Autobiographically (if it matters), Berryman didn’t recover (i.e. attain long term, permanent, sobriety) from his alcohol addiction: he’d been a chronic drunk for so long that his body and his mind were wrecked beyond repair. He killed himself, by jumping off a bridge, in 1972, drunk. Dead under the influence, which is how every good addict ends their life. That’s a pointed comment aimed at James Frey, who I really hope isn’t still trading off the addict identity given that he left rehab – allegedly able to stare pints of whiskey in the face without being tempted – a decade and a half ago.

That’s one of the things that puts me off engaging with the usual and weighty ways to cut down my own drinking.

I often question whether or not I’m an alcoholic, and 80% of the time I answer a firm yes.

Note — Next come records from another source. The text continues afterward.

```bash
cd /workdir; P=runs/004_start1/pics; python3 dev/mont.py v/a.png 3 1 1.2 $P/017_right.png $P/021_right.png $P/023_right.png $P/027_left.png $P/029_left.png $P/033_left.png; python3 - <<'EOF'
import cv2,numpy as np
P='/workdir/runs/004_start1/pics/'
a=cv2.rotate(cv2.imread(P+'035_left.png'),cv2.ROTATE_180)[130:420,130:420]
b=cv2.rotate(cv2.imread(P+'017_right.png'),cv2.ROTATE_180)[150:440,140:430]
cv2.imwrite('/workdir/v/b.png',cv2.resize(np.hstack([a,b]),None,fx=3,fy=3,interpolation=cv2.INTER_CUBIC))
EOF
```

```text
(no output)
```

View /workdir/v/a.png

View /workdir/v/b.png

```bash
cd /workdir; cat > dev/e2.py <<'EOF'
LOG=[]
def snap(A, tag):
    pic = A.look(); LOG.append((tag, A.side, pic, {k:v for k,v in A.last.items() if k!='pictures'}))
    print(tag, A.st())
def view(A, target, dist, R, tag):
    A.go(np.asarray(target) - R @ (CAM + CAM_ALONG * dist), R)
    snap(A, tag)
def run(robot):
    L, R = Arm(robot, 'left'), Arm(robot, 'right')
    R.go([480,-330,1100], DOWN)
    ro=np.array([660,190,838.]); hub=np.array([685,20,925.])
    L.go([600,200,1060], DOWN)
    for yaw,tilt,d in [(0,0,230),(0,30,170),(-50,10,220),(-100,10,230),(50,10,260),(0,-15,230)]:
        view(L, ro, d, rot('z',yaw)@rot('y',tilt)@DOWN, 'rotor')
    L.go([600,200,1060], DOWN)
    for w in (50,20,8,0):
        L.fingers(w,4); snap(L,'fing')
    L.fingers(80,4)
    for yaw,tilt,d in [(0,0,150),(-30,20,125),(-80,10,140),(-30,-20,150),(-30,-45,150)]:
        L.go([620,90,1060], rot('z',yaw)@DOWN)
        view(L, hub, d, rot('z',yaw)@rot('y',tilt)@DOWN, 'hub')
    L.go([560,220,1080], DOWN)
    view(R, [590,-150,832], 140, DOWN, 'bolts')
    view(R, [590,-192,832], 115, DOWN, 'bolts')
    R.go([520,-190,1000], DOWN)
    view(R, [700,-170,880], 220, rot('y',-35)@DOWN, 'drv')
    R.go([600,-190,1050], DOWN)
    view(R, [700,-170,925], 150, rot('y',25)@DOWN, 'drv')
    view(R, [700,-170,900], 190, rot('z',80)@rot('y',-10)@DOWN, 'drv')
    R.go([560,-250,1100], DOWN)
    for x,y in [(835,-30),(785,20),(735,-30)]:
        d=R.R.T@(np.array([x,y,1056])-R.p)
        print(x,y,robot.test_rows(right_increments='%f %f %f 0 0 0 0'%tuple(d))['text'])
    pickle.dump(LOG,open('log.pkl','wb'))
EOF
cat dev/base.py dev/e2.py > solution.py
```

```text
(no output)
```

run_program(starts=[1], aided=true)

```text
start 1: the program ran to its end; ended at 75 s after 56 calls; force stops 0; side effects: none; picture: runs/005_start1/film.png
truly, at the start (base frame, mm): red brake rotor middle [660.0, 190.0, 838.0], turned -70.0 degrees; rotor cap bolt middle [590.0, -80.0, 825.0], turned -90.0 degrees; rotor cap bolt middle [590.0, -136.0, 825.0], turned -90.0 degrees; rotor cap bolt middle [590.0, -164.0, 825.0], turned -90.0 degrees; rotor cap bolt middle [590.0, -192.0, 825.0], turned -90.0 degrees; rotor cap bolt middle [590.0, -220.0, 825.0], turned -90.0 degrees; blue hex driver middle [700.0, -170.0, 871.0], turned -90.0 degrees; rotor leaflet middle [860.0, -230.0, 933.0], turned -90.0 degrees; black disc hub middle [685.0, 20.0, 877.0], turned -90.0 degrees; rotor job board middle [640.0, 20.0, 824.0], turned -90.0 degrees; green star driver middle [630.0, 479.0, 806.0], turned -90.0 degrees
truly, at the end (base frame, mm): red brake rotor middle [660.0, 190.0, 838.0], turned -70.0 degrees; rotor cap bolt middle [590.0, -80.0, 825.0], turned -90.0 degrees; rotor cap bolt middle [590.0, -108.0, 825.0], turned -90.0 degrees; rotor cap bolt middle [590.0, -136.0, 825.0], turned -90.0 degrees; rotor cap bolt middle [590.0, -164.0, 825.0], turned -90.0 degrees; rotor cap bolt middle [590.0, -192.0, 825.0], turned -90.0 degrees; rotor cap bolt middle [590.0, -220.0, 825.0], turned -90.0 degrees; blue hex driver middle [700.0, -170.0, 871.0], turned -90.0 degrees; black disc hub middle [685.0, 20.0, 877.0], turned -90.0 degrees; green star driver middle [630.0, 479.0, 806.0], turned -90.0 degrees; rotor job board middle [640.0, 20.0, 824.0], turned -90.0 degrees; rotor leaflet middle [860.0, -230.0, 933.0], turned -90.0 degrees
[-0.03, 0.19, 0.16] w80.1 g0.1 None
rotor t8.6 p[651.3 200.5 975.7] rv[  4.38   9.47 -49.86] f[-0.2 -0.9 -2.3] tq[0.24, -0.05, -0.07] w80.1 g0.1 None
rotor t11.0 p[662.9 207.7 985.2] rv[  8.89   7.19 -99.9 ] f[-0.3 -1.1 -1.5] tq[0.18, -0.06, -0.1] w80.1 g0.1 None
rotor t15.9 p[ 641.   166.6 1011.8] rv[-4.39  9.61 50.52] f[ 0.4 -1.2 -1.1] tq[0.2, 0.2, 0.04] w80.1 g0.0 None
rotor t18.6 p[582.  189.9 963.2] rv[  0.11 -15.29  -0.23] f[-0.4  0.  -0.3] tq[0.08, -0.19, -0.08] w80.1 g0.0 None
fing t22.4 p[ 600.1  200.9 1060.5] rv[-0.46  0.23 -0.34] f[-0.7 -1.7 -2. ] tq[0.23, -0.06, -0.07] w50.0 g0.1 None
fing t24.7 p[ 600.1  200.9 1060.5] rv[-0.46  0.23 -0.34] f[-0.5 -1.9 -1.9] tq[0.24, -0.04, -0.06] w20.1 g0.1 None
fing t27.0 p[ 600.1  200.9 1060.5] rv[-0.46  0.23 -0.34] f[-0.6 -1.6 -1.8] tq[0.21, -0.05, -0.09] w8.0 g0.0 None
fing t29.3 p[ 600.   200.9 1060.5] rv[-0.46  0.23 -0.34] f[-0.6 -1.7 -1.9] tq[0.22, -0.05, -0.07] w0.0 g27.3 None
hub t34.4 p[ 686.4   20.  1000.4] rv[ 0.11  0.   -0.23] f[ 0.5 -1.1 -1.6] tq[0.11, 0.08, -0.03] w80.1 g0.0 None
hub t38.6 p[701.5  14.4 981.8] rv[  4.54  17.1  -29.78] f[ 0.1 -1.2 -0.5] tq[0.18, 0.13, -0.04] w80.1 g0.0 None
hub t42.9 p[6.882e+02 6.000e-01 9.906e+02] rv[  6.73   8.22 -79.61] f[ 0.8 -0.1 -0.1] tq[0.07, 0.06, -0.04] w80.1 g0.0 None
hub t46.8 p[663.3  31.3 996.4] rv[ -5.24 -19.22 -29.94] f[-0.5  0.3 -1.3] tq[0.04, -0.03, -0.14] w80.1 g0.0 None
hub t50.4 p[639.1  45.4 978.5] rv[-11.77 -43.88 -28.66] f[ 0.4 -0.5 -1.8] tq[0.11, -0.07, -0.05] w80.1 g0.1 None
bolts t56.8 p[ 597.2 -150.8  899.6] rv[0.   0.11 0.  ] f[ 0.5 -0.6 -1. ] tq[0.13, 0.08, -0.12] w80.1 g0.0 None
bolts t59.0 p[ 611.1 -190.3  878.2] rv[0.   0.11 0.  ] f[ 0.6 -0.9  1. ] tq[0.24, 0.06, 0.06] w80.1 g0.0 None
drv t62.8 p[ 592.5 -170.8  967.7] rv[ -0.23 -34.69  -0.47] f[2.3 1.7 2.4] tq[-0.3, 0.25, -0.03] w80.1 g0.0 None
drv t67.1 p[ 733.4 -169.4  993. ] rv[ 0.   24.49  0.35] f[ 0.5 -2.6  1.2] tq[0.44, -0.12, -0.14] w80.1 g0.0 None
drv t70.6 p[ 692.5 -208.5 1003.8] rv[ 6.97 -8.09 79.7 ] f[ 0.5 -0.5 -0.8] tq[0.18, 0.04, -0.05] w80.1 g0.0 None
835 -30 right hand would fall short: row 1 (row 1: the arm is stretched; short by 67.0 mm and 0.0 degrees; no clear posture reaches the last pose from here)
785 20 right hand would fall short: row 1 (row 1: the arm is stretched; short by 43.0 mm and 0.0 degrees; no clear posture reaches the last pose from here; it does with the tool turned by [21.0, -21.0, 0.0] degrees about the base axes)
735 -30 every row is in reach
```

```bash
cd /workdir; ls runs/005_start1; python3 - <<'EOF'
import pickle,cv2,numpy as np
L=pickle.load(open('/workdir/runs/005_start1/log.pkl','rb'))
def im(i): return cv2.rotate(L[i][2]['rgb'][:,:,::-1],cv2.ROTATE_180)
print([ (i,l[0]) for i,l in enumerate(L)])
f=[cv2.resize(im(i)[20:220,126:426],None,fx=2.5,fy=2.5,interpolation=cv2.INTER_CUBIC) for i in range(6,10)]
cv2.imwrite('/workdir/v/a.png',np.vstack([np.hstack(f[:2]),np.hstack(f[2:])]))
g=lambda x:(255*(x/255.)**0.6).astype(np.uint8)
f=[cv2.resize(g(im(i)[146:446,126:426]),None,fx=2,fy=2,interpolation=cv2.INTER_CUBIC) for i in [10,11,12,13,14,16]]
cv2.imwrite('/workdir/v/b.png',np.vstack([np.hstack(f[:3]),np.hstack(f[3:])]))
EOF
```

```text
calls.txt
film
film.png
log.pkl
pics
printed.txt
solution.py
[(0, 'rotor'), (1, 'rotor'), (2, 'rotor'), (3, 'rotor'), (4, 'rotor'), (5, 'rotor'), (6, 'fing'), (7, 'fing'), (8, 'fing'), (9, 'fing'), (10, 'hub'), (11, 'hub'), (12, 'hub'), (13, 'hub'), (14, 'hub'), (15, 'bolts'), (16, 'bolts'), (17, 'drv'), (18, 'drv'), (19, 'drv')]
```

Engaging with a realistic and nuanced piece of literature about addiction therapy has made me question this response quite seriously, for though I tick a lot of the alcoholic boxes – daily drinking, regular blackouts, injuries whilst drinking, working hungover, never leaving a drink unfinished, thinking about booze all the time, spending too much on alcohol, most of my personal relationships being rooted in a mutual interest in alcoholic intoxication, etc etc etc – I also tick a lot of the heavy-drinker-but-not-addicted-to-drinking boxes. Such as relishing not drinking. Then again, I almost idealise sobriety in a way that labels me as someone who sees it as unattainable, which is definitely addict thinking. Also I feel funny in a very physical way if I don’t drink [enough], so it really would be a good idea for me to get the drinking into hand.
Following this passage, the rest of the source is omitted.